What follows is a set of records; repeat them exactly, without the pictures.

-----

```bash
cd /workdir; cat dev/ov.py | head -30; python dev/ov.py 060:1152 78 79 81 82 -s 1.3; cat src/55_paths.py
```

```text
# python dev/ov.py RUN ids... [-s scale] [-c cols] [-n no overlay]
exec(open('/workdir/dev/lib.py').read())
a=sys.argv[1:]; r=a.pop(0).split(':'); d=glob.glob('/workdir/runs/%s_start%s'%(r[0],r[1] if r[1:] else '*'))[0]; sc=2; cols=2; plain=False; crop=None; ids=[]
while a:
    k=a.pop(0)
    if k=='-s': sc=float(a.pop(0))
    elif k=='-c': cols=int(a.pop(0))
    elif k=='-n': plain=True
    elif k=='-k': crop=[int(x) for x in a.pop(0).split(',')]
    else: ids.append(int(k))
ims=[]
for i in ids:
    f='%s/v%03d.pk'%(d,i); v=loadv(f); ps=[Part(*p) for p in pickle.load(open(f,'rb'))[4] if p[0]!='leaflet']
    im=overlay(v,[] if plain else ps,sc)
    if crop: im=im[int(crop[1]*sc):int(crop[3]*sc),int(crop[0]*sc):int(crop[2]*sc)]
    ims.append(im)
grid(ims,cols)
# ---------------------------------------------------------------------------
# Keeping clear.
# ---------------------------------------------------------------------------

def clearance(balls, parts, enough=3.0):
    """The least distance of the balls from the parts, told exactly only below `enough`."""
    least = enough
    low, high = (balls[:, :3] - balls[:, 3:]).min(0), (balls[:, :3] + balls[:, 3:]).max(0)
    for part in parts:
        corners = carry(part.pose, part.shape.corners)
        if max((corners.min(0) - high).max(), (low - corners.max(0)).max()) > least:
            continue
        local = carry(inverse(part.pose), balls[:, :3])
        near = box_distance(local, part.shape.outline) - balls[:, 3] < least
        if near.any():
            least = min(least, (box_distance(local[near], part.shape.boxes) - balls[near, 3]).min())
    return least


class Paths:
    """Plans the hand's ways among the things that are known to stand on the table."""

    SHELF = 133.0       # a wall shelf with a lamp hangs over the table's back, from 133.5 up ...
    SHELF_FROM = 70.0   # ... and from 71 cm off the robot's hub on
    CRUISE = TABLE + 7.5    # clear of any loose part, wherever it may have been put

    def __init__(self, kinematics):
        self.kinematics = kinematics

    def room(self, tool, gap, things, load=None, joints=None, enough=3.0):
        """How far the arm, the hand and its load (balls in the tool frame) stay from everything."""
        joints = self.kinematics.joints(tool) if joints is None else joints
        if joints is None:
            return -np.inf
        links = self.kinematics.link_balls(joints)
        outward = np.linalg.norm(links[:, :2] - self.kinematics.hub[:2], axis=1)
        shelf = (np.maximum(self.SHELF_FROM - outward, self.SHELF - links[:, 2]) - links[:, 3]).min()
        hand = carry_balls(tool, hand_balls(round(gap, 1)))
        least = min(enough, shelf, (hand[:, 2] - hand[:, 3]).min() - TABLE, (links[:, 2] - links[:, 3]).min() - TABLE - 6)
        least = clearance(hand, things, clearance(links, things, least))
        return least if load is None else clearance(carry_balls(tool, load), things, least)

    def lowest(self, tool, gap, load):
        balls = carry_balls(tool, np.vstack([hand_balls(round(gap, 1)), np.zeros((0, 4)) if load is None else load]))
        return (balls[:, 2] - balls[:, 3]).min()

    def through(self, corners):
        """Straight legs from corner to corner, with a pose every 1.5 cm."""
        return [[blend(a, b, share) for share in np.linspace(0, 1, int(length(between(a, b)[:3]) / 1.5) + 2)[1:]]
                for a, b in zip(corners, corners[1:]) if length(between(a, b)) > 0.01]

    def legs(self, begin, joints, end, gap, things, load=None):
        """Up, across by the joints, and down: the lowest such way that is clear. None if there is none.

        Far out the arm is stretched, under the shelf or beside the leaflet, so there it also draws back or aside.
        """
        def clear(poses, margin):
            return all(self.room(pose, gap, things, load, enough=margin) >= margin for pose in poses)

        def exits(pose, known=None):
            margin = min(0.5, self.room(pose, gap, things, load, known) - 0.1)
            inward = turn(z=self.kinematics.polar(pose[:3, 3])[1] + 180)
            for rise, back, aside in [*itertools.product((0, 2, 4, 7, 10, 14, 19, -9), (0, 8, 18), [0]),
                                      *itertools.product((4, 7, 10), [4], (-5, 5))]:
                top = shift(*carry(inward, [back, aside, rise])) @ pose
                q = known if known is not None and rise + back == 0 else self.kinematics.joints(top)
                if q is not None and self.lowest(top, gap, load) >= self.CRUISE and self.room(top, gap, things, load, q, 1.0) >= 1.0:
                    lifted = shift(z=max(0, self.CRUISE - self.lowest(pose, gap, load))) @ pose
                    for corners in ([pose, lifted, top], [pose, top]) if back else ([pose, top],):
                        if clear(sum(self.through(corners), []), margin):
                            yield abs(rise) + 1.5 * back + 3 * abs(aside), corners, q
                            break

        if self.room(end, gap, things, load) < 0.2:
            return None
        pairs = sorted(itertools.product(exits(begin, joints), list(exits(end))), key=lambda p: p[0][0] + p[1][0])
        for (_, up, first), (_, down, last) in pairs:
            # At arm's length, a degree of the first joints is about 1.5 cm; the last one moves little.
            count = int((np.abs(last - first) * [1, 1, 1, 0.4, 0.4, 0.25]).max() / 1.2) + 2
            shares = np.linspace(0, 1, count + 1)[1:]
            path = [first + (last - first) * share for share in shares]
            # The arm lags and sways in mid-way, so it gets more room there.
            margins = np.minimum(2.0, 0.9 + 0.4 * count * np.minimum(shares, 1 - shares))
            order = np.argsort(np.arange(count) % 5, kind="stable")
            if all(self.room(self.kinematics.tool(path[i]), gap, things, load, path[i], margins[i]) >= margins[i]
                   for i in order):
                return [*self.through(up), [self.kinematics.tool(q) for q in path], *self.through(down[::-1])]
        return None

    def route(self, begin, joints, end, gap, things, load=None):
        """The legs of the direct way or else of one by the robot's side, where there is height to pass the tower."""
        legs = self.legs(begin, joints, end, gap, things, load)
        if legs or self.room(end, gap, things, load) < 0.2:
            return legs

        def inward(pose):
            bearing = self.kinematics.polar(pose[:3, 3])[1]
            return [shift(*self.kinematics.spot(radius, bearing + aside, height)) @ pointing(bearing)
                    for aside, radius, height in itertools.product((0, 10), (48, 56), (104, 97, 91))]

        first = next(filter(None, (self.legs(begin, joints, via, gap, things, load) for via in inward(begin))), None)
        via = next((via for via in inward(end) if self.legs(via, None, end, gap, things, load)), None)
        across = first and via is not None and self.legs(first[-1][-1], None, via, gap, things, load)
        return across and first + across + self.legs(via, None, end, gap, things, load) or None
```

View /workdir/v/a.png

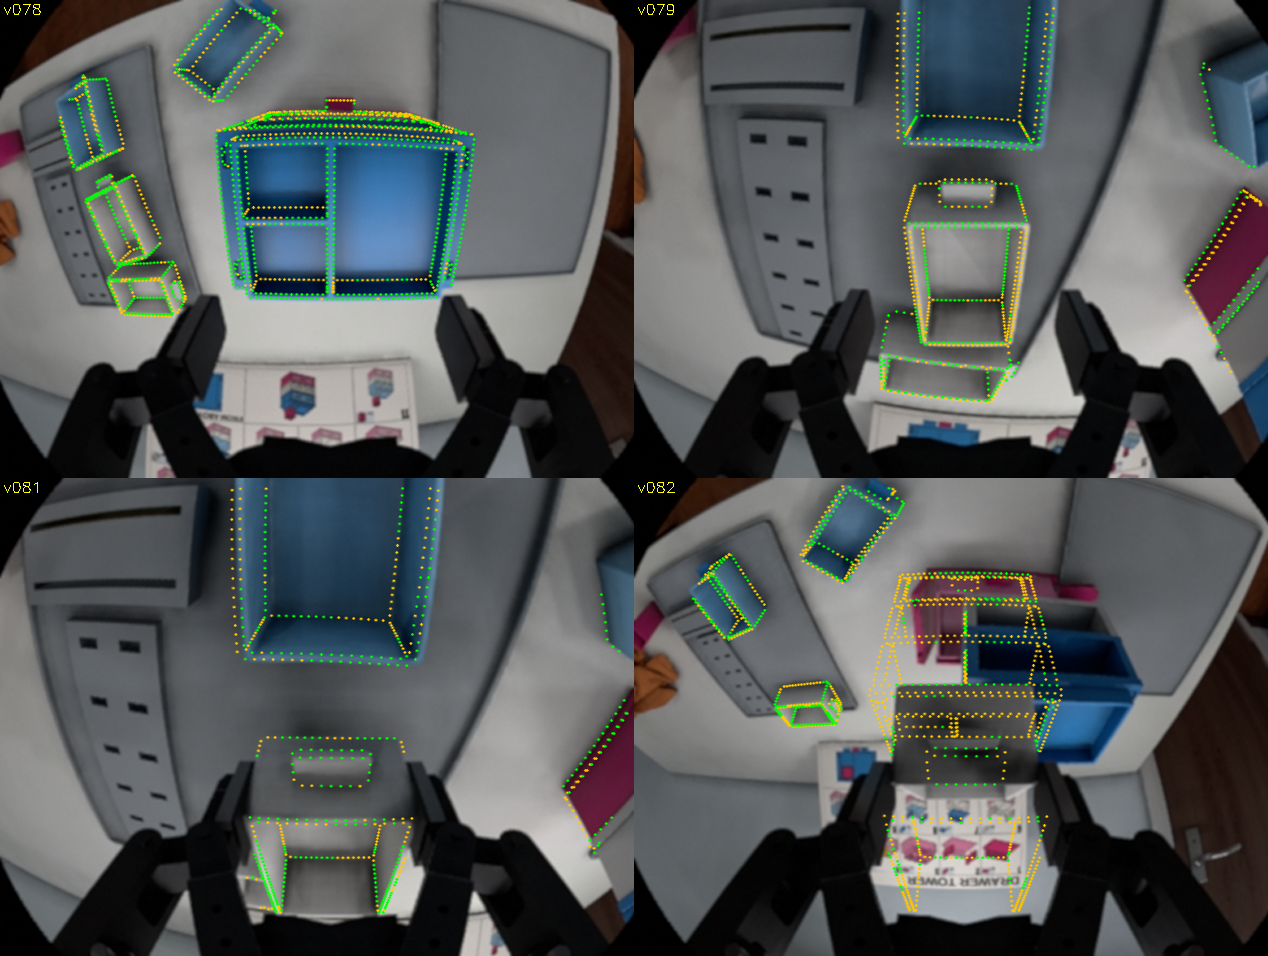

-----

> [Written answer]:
```bash
cd /workdir; cat dev/ov.py | head -30; python dev/ov.py 060:1152 78 79 81 82 -s 1.3; cat src/55_paths.py
```

```text
# python dev/ov.py RUN ids... [-s scale] [-c cols] [-n no overlay]
exec(open('/workdir/dev/lib.py').read())
a=sys.argv[1:]; r=a.pop(0).split(':'); d=glob.glob('/workdir/runs/%s_start%s'%(r[0],r[1] if r[1:] else '*'))[0]; sc=2; cols=2; plain=False; crop=None; ids=[]
while a:
    k=a.pop(0)
    if k=='-s': sc=float(a.pop(0))
    elif k=='-c': cols=int(a.pop(0))
    elif k=='-n': plain=True
    elif k=='-k': crop=[int(x) for x in a.pop(0).split(',')]
    else: ids.append(int(k))
ims=[]
for i in ids:
    f='%s/v%03d.pk'%(d,i); v=loadv(f); ps=[Part(*p) for p in pickle.load(open(f,'rb'))[4] if p[0]!='leaflet']
    im=overlay(v,[] if plain else ps,sc)
    if crop: im=im[int(crop[1]*sc):int(crop[3]*sc),int(crop[0]*sc):int(crop[2]*sc)]
    ims.append(im)
grid(ims,cols)
# ---------------------------------------------------------------------------
# Keeping clear.
# ---------------------------------------------------------------------------

def clearance(balls, parts, enough=3.0):
    """The least distance of the balls from the parts, told exactly only below `enough`."""
    least = enough
    low, high = (balls[:, :3] - balls[:, 3:]).min(0), (balls[:, :3] + balls[:, 3:]).max(0)
    for part in parts:
        corners = carry(part.pose, part.shape.corners)
        if max((corners.min(0) - high).max(), (low - corners.max(0)).max()) > least:
            continue
        local = carry(inverse(part.pose), balls[:, :3])
        near = box_distance(local, part.shape.outline) - balls[:, 3] < least
        if near.any():
            least = min(least, (box_distance(local[near], part.shape.boxes) - balls[near, 3]).min())
    return least


class Paths:
    """Plans the hand's ways among the things that are known to stand on the table."""

    SHELF = 133.0       # a wall shelf with a lamp hangs over the table's back, from 133.5 up ...
    SHELF_FROM = 70.0   # ... and from 71 cm off the robot's hub on
    CRUISE = TABLE + 7.5    # clear of any loose part, wherever it may have been put

    def __init__(self, kinematics):
        self.kinematics = kinematics

    def room(self, tool, gap, things, load=None, joints=None, enough=3.0):
        """How far the arm, the hand and its load (balls in the tool frame) stay from everything."""
        joints = self.kinematics.joints(tool) if joints is None else joints
        if joints is None:
            return -np.inf
        links = self.kinematics.link_balls(joints)
        outward = np.linalg.norm(links[:, :2] - self.kinematics.hub[:2], axis=1)
        shelf = (np.maximum(self.SHELF_FROM - outward, self.SHELF - links[:, 2]) - links[:, 3]).min()
        hand = carry_balls(tool, hand_balls(round(gap, 1)))
        least = min(enough, shelf, (hand[:, 2] - hand[:, 3]).min() - TABLE, (links[:, 2] - links[:, 3]).min() - TABLE - 6)
        least = clearance(hand, things, clearance(links, things, least))
        return least if load is None else clearance(carry_balls(tool, load), things, least)

    def lowest(self, tool, gap, load):
        balls = carry_balls(tool, np.vstack([hand_balls(round(gap, 1)), np.zeros((0, 4)) if load is None else load]))
        return (balls[:, 2] - balls[:, 3]).min()

    def through(self, corners):
        """Straight legs from corner to corner, with a pose every 1.5 cm."""
        return [[blend(a, b, share) for share in np.linspace(0, 1, int(length(between(a, b)[:3]) / 1.5) + 2)[1:]]
                for a, b in zip(corners, corners[1:]) if length(between(a, b)) > 0.01]

    def legs(self, begin, joints, end, gap, things, load=None):
        """Up, across by the joints, and down: the lowest such way that is clear. None if there is none.

        Far out the arm is stretched, under the shelf or beside the leaflet, so there it also draws back or aside.
        """
        def clear(poses, margin):
            return all(self.room(pose, gap, things, load, enough=margin) >= margin for pose in poses)

        def exits(pose, known=None):
            margin = min(0.5, self.room(pose, gap, things, load, known) - 0.1)
            inward = turn(z=self.kinematics.polar(pose[:3, 3])[1] + 180)
            for rise, back, aside in [*itertools.product((0, 2, 4, 7, 10, 14, 19, -9), (0, 8, 18), [0]),
                                      *itertools.product((4, 7, 10), [4], (-5, 5))]:
                top = shift(*carry(inward, [back, aside, rise])) @ pose
                q = known if known is not None and rise + back == 0 else self.kinematics.joints(top)
                if q is not None and self.lowest(top, gap, load) >= self.CRUISE and self.room(top, gap, things, load, q, 1.0) >= 1.0:
                    lifted = shift(z=max(0, self.CRUISE - self.lowest(pose, gap, load))) @ pose
                    for corners in ([pose, lifted, top], [pose, top]) if back else ([pose, top],):
                        if clear(sum(self.through(corners), []), margin):
                            yield abs(rise) + 1.5 * back + 3 * abs(aside), corners, q
                            break

        if self.room(end, gap, things, load) < 0.2:
            return None
        pairs = sorted(itertools.product(exits(begin, joints), list(exits(end))), key=lambda p: p[0][0] + p[1][0])
        for (_, up, first), (_, down, last) in pairs:
            # At arm's length, a degree of the first joints is about 1.5 cm; the last one moves little.
            count = int((np.abs(last - first) * [1, 1, 1, 0.4, 0.4, 0.25]).max() / 1.2) + 2
            shares = np.linspace(0, 1, count + 1)[1:]
            path = [first + (last - first) * share for share in shares]
            # The arm lags and sways in mid-way, so it gets more room there.
            margins = np.minimum(2.0, 0.9 + 0.4 * count * np.minimum(shares, 1 - shares))
            order = np.argsort(np.arange(count) % 5, kind="stable")
            if all(self.room(self.kinematics.tool(path[i]), gap, things, load, path[i], margins[i]) >= margins[i]
                   for i in order):
                return [*self.through(up), [self.kinematics.tool(q) for q in path], *self.through(down[::-1])]
        return None

    def route(self, begin, joints, end, gap, things, load=None):
        """The legs of the direct way or else of one by the robot's side, where there is height to pass the tower."""
        legs = self.legs(begin, joints, end, gap, things, load)
        if legs or self.room(end, gap, things, load) < 0.2:
            return legs

        def inward(pose):
            bearing = self.kinematics.polar(pose[:3, 3])[1]
            return [shift(*self.kinematics.spot(radius, bearing + aside, height)) @ pointing(bearing)
                    for aside, radius, height in itertools.product((0, 10), (48, 56), (104, 97, 91))]

        first = next(filter(None, (self.legs(begin, joints, via, gap, things, load) for via in inward(begin))), None)
        via = next((via for via in inward(end) if self.legs(via, None, end, gap, things, load)), None)
        across = first and via is not None and self.legs(first[-1][-1], None, via, gap, things, load)
        return across and first + across + self.legs(via, None, end, gap, things, load) or None
```

View /workdir/v/a.png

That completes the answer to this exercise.